All three of them were looking at me eagerly.

“Fine,” I said finally, nodding. I took a deep breath and smiled at my friends. “I guess I’m in.” The contents of my stomach shifted as I said it, and I felt vaguely queasy, but I tried to ignore it.

A cheer went up from our little table, and Meg proposed a mimosa toast. As I raised my glass and looked back and forth among my three maniacally grinning friends, I wondered momentarily what I had just gotten myself into. What if the theory didn’t work and the only thing that I discovered was that men didn’t like me no matter what?

“We start tomorrow night,” Meg said ominously as we all downed our orange-juice-spiked champagne. “Mark it on your calendars, ladies. May twenty-third. The day that Ditzy Harper will be born.”

Chapter Three

D
-Day was May 23, the day that a new and infinitely more datable Harper Roberts would hit the streets of New York, the day that all my luck would change.

Right?

I sure hoped so. Because the alternative would be that I’d spend the next two weeks acting like a complete idiot for no reason whatsoever.

Oddly enough, that did not exactly appeal to me.

Having already established that naïveté and empty-headedness wouldn’t go over very well in the law offices of Booth, Fitzpatrick & McMahon, I had received “permission” to act like my normal self at work, where I was operating under the assumption that the corporate attorneys, engineers, and chemists that I dealt with on a routine basis as a patent attorney would be less than enthusiastic trusting their financial futures to a half-wit. Elsewhere, in all other situations, I was to become a vacant Barbie doll. Well, a Barbie doll without the 39–21–33 to-scale measurements, of course. Mine were 34–29–36. More Raggedy Ann than Barbie. But I digress.

I was thankful that I could at least act normally at work, because it was the only place in the world where I truly felt at home.

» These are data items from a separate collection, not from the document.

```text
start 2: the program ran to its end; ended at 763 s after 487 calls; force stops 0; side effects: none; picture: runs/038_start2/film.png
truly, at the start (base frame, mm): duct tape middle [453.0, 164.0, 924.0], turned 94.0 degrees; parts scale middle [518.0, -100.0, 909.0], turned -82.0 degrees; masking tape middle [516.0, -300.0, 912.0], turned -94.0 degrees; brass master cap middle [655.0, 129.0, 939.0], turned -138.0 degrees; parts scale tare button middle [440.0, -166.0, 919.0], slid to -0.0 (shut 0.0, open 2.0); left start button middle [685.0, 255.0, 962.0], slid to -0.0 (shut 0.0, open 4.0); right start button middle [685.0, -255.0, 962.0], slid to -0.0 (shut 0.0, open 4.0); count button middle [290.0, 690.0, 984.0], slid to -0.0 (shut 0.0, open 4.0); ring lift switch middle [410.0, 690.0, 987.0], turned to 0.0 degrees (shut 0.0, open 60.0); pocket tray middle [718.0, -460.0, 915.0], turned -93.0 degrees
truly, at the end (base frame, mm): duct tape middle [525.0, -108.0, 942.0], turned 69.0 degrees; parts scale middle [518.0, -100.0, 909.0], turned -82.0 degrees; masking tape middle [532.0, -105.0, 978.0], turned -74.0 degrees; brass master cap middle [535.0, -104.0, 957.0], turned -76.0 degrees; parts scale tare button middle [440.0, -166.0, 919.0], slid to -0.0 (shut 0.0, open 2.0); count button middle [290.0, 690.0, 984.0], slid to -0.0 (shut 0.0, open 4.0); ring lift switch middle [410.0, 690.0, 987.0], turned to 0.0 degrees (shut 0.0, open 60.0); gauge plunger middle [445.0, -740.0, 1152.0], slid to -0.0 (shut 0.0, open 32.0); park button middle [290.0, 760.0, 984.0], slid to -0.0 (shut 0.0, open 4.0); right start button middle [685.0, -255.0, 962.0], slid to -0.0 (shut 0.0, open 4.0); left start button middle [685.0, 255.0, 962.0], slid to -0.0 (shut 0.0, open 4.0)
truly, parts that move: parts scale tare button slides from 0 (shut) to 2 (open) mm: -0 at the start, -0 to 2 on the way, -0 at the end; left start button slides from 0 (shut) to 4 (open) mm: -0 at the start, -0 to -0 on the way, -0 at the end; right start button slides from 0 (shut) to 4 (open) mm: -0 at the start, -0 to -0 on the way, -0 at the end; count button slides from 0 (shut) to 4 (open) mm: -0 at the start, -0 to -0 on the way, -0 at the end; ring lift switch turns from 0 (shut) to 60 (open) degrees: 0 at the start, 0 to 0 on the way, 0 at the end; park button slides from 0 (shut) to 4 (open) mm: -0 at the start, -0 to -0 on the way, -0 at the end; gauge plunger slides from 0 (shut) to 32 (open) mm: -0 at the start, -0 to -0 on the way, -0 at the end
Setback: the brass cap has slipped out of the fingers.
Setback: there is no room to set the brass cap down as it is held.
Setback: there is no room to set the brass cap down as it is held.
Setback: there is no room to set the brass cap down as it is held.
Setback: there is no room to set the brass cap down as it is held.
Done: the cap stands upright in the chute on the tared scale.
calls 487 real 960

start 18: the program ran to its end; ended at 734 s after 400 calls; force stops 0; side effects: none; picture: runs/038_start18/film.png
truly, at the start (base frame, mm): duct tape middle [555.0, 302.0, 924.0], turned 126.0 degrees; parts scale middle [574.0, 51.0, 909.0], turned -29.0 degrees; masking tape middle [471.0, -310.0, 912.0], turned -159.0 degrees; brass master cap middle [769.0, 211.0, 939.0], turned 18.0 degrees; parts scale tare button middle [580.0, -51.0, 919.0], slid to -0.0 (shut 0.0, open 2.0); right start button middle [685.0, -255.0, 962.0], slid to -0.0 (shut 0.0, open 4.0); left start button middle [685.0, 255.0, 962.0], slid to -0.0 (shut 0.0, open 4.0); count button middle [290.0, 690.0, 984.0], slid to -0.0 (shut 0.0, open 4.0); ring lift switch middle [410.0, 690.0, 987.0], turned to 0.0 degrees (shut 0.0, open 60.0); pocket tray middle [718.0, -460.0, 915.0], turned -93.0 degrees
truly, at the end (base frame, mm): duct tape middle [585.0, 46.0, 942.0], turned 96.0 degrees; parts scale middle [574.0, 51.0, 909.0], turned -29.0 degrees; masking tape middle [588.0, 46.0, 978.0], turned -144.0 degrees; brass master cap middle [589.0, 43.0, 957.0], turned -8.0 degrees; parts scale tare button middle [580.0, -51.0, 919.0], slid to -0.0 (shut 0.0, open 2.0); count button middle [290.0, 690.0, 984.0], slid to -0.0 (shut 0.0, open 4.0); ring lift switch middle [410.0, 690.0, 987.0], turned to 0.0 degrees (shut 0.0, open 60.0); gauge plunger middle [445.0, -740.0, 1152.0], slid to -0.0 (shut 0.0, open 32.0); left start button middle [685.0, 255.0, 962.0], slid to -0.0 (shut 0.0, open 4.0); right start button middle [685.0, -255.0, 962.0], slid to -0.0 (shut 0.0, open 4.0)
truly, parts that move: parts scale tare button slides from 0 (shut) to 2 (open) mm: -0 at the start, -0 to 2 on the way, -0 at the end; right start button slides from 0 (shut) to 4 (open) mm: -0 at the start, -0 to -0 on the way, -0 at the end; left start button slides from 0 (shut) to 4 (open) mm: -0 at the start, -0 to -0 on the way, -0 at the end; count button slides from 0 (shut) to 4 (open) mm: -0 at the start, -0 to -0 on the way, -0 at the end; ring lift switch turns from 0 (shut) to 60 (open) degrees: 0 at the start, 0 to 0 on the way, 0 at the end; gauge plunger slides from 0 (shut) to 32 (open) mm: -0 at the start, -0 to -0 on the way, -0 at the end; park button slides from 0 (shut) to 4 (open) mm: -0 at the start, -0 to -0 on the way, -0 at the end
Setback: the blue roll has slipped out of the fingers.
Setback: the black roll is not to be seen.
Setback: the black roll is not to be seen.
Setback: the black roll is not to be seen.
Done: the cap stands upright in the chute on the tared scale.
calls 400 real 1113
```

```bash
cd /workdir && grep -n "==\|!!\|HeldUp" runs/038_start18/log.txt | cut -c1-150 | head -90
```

I know, that’s a sad statement, right? But they say home is where the heart is. And due to my conspicuous lack of any guys worthy of giving my heart to (okay, or any guys who actually stuck around long enough to consider such heart giving), I had thrown all my energy—and all my heart—into my job, which I really, truly loved.

I once read that only 1 percent of Americans had what they considered a “dream job,” a job that made them excited to go to work every morning and let them leave entirely satiated at the end of the day. I knew without a doubt that I was one of those lucky few. I had become a patent lawyer because I couldn’t decide between chemical engineering (which I loved because of the fascinating interaction between chemicals, but I won’t go into the details...I’ve been told that when I start rambling about ionization and the periodic table, I’m a really dull conversation partner) and rhetoric (I’ve always loved talking circles around people by using logic and spinning my thoughts into cohesive, convincing phrases). So after earning my bachelor’s in chemical engineering and graduating summa cum laude from Ohio State in just three years, law school felt like a natural fit. I graduated at the top of my Harvard Law class then went on to study for the patent bar, because chemical engineering and law were inextricably wed in my mind. And patent law was the best way to combine my two loves.

Little did I know that the marriage between chemicals and legal terminology would be the only successful wedding I’d personally experience in my first three and a half decades of life. But again, I digress.

I felt like the luckiest girl in the world, because I got to do something different every day. Okay, it probably sounds boring to you, but I got such a rush out of hearing a chemical engineer at 3M tell me, his eyes shining excitedly, about a new adhesive he’d discovered to make tape seven times stickier. Or a pharmaceutical engineer at Mabry tell me about the new compound she’d engineered that would make headache medications work up to three times faster. Or the chemical engineer at BakersGrain tell me about the new preservative that would double the shelf life of cornflakes.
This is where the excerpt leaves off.